Terça-feira, 15 de Junho, 2010

Foi através do diário2.com que soubemos que, no dia 14 de Junho, a página mais editada na Wikipedia foi Bósforo com 62 edições. Desconhecemos a causa deste interesse pelo estreito que marca o limite entre a Ásia e a Europa.

Em turco, Bósforo diz-se Bogaz que significa garganta. Ficamos, entretanto, a saber que Bósforo etimologicamente significa “passagem do boi” (de Βοῦς – boi  e πόρος – passagem) e mais uma vez é a mitologia grega que lhe associa uma narrativa. Zeus apaixonou-se por Io, sacerdotisa de Hera, e, para proteger a sua amada da fúria da sua mulher, o deus dos deuses transforma Io num boi. Apesar disso, Hera descobre tudo, persegue-a e, na sua fuga, Io atravessa a nado o estreito que liga o Mar de Mármara ao Mar Negro. A história ficou e o nome também.
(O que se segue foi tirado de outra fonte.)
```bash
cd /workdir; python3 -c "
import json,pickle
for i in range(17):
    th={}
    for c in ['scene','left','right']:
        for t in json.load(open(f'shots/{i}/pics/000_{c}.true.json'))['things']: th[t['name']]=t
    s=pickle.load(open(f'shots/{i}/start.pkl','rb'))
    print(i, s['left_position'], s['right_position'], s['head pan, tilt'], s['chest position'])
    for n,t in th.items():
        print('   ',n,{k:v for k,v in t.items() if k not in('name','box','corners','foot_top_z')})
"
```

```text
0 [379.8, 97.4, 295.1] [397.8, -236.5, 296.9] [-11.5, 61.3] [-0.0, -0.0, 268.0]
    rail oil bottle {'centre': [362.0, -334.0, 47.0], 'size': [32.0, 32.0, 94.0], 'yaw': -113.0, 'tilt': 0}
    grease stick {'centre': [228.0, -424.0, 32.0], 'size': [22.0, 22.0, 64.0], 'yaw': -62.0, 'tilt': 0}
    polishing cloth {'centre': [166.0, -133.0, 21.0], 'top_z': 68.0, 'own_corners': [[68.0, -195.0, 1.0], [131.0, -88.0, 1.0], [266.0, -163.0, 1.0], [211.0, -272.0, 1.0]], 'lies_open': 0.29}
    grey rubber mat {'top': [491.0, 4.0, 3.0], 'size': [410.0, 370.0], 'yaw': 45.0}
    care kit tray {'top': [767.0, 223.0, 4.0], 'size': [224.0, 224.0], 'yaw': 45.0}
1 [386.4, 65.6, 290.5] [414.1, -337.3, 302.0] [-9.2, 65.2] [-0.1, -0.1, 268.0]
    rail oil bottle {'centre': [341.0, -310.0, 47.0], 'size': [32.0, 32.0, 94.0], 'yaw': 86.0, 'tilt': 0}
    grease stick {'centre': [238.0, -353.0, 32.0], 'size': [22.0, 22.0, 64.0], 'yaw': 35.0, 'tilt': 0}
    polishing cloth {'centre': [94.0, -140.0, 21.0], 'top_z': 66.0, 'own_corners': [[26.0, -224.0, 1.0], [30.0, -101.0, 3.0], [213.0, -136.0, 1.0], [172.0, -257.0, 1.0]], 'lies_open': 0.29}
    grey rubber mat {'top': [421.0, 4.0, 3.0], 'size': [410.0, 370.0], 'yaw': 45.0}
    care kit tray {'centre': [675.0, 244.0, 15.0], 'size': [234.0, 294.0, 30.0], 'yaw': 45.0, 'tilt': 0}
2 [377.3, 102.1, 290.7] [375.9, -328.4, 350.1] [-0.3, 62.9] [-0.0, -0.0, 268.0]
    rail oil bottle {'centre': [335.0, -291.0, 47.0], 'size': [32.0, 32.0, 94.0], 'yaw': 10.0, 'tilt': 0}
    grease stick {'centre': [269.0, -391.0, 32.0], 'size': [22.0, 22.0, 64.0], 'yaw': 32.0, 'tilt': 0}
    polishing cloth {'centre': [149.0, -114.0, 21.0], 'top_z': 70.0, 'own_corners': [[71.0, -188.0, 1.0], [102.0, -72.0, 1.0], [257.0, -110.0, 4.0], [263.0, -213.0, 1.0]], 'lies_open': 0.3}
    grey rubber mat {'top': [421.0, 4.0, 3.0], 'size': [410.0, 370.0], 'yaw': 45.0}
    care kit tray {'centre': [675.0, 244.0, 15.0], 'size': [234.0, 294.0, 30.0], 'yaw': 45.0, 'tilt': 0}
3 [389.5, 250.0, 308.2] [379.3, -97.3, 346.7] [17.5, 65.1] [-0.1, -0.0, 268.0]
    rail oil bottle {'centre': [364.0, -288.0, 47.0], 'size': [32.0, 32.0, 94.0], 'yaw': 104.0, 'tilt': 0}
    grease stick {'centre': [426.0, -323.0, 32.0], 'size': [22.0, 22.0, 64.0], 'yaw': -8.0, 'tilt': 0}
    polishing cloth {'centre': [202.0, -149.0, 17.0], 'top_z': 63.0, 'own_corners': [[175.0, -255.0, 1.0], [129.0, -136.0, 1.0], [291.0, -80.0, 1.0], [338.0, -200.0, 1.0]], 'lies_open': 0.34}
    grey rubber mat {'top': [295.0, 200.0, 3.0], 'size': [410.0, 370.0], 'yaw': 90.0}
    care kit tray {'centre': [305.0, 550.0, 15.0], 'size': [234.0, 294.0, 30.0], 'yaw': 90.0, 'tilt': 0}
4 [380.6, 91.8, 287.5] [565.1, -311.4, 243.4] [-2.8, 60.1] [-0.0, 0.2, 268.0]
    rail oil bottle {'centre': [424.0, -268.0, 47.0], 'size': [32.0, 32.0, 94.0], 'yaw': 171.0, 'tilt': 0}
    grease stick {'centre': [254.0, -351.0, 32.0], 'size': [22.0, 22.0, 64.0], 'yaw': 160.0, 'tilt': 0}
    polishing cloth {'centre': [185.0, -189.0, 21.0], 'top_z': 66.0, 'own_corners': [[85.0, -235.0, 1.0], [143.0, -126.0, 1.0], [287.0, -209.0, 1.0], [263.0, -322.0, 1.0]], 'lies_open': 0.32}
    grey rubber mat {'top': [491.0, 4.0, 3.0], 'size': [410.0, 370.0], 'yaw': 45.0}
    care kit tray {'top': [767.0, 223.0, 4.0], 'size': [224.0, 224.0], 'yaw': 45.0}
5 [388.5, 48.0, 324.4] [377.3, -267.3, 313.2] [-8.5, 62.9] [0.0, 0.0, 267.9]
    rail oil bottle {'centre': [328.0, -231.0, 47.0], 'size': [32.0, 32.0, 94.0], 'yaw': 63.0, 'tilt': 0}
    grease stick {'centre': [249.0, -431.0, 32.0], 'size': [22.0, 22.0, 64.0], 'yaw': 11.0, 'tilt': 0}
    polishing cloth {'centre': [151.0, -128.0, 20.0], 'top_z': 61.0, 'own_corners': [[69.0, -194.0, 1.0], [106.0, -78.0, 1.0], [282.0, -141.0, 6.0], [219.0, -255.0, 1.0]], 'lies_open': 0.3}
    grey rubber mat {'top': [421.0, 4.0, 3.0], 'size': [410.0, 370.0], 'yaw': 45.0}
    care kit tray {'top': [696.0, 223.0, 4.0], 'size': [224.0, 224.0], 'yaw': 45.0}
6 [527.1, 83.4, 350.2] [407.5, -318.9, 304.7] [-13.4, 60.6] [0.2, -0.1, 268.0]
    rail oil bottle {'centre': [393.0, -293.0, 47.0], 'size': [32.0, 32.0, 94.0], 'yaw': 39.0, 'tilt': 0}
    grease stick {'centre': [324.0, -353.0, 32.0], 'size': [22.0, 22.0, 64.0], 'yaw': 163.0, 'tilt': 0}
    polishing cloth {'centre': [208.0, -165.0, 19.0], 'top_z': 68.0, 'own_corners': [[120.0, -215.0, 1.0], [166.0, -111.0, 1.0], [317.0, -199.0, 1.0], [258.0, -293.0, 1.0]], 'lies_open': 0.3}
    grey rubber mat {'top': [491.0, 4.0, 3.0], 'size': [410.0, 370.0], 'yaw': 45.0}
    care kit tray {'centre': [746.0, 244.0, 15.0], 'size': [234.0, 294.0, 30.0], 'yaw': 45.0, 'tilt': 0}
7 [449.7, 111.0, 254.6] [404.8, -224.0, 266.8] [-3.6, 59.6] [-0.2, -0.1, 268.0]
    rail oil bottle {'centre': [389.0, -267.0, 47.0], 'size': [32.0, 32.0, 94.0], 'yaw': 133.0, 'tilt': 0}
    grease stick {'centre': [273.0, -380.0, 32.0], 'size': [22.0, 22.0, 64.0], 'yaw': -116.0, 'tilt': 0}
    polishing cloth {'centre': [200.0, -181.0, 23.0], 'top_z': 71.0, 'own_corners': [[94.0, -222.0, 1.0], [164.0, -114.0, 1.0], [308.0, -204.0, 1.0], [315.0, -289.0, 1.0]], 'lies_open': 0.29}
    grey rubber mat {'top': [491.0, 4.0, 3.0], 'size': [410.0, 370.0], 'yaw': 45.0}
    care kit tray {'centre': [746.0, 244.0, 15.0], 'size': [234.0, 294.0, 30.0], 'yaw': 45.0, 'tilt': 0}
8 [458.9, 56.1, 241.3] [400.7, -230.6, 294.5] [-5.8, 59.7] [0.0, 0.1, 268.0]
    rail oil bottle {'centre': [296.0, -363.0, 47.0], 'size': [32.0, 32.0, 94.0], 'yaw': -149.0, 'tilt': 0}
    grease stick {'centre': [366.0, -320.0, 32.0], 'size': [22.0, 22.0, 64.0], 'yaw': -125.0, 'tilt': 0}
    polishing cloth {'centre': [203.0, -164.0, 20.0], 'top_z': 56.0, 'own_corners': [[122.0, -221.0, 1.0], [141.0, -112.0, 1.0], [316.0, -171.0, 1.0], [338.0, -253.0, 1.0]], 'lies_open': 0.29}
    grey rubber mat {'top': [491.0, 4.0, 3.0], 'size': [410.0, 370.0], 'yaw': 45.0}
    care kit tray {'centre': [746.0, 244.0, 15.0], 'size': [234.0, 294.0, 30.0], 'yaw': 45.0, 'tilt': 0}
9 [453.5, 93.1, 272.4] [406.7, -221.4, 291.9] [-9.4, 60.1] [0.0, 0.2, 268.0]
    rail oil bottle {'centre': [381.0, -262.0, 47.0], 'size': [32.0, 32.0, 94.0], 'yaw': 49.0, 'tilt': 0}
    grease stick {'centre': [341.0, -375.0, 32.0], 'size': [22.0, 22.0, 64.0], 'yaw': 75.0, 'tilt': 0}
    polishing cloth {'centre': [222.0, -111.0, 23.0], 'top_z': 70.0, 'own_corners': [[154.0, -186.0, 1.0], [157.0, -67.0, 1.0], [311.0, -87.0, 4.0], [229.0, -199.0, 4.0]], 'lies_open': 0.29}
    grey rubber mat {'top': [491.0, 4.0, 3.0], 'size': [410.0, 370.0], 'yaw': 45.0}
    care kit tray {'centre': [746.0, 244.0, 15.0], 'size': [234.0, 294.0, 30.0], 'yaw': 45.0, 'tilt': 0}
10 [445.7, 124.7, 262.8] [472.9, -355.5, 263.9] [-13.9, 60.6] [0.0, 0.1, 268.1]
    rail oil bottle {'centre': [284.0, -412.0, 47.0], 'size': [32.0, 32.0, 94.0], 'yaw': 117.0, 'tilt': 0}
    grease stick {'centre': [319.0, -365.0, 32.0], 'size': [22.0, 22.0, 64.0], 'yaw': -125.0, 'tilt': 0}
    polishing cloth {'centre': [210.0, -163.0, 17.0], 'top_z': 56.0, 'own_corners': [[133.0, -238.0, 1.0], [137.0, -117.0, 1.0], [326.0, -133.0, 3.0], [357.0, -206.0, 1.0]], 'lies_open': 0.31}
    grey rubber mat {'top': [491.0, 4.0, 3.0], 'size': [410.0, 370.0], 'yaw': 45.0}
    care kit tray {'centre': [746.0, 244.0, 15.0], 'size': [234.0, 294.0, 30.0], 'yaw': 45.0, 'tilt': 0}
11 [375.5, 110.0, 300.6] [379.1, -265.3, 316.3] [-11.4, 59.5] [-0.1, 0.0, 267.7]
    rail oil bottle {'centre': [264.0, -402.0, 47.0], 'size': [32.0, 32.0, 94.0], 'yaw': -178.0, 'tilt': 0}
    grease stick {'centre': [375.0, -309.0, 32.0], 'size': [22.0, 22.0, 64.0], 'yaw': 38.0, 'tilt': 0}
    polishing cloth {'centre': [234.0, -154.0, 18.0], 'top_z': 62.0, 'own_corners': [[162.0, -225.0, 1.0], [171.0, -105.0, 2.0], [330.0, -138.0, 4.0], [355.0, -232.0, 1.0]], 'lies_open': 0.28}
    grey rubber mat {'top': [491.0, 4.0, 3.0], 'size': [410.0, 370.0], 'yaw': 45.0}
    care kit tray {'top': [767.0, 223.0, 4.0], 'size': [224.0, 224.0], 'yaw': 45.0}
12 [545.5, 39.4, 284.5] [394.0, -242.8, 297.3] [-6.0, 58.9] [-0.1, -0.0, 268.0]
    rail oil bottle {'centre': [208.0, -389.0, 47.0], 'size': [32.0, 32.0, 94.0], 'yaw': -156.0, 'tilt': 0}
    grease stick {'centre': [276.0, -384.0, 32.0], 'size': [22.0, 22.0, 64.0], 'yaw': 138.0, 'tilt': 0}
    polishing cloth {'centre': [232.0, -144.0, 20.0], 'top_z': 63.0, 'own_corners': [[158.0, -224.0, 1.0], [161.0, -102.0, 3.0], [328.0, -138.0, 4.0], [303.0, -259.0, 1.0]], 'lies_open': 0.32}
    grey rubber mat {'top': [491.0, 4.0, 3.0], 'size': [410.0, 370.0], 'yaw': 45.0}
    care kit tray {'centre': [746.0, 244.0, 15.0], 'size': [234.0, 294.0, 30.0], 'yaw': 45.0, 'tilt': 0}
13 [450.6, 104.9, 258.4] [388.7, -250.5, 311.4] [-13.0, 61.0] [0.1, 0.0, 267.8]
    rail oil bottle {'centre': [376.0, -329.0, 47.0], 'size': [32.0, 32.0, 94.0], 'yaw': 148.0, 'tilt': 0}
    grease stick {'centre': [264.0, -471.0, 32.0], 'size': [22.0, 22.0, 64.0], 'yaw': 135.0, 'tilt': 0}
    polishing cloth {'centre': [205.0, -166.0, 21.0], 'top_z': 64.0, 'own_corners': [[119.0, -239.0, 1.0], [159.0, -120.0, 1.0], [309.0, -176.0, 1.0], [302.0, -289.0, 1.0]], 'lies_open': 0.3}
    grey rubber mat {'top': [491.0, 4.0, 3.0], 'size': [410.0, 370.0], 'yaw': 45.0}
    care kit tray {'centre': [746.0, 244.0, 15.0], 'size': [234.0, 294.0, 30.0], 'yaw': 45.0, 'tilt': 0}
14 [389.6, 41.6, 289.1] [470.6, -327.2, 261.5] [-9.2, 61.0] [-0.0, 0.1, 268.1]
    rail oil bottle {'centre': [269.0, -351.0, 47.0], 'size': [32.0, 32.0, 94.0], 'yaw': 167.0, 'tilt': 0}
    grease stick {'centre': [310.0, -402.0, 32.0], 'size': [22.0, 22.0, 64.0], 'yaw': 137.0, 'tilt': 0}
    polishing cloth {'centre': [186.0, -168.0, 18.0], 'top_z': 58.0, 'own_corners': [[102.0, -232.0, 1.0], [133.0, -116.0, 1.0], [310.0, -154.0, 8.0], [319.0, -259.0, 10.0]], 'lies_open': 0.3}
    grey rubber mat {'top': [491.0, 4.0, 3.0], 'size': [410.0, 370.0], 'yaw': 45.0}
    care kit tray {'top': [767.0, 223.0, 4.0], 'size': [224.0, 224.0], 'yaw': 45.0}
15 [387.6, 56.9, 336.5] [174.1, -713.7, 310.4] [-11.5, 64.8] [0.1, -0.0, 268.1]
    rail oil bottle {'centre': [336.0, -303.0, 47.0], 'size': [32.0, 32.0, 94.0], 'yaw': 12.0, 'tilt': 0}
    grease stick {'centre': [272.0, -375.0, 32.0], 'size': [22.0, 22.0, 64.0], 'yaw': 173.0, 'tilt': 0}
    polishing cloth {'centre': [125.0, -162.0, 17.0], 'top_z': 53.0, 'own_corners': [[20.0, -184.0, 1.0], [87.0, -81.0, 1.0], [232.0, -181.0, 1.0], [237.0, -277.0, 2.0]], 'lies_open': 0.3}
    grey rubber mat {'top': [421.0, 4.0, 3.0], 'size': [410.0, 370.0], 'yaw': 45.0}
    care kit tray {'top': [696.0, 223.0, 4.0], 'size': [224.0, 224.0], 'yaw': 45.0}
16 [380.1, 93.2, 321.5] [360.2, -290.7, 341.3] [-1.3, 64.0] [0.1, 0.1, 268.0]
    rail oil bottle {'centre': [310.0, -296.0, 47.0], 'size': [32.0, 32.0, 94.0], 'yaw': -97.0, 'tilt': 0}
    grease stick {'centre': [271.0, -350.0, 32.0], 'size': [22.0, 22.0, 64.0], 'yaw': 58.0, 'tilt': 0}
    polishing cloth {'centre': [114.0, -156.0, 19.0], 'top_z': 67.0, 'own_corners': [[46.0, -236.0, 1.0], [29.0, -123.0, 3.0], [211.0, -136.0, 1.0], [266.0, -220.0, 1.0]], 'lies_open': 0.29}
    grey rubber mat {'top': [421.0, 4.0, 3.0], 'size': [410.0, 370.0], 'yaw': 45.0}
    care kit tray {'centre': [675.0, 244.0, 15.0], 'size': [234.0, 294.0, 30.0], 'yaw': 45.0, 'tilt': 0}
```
Uma das experiências que dá a conhecer uma imagem única de Istambul é atravessar o Bósforo num vapur das linhas urbanas, o ferry usado pelos istambulenses nas suas constantes travessias de uma margem para outra.

Depois de termos comprado o bilhete na gare, atravessámos as zonas cobertas do vapur. São espaços confortáveis com amplas janelas para o exterior mas optámos pelo deck descoberto. O vento proyaz vindo do Mar Negro era frio de verdade, mas queríamos o contacto mais directo possível com o mar, as gaivotas e, sobretudo, com a cidade de ambos os lados.

Pamuk no seu livro Istambul – Memórias de uma cidade, no capítulo 6 Descoberta do Bósforo, recorda os passeios de barco que fazia na sua infância com Istambul desfilando à sua frente. E faz questão em esclarecer que “Esta massa de água que passa no coração da  cidade não pode em caso algum ser comparada com os canais de Amesterdão ou de Veneza, nem com os rios que sulcam Paris ou Roma: aqui há corrente, vento, profundeza, trevas”. Pelas suas palavras percebemos que a luz do Bósforo nas diferentes estações do ano transfigura a própria cidade. “O Bósforo é dotado de um espírito muito singular” .

Pamuk termina este capítulo dizendo: “A vida não pode ser assim tão má. Seja como for, afinal de contas podemos sempre ir dar um passeio para os lados do Bósforo”.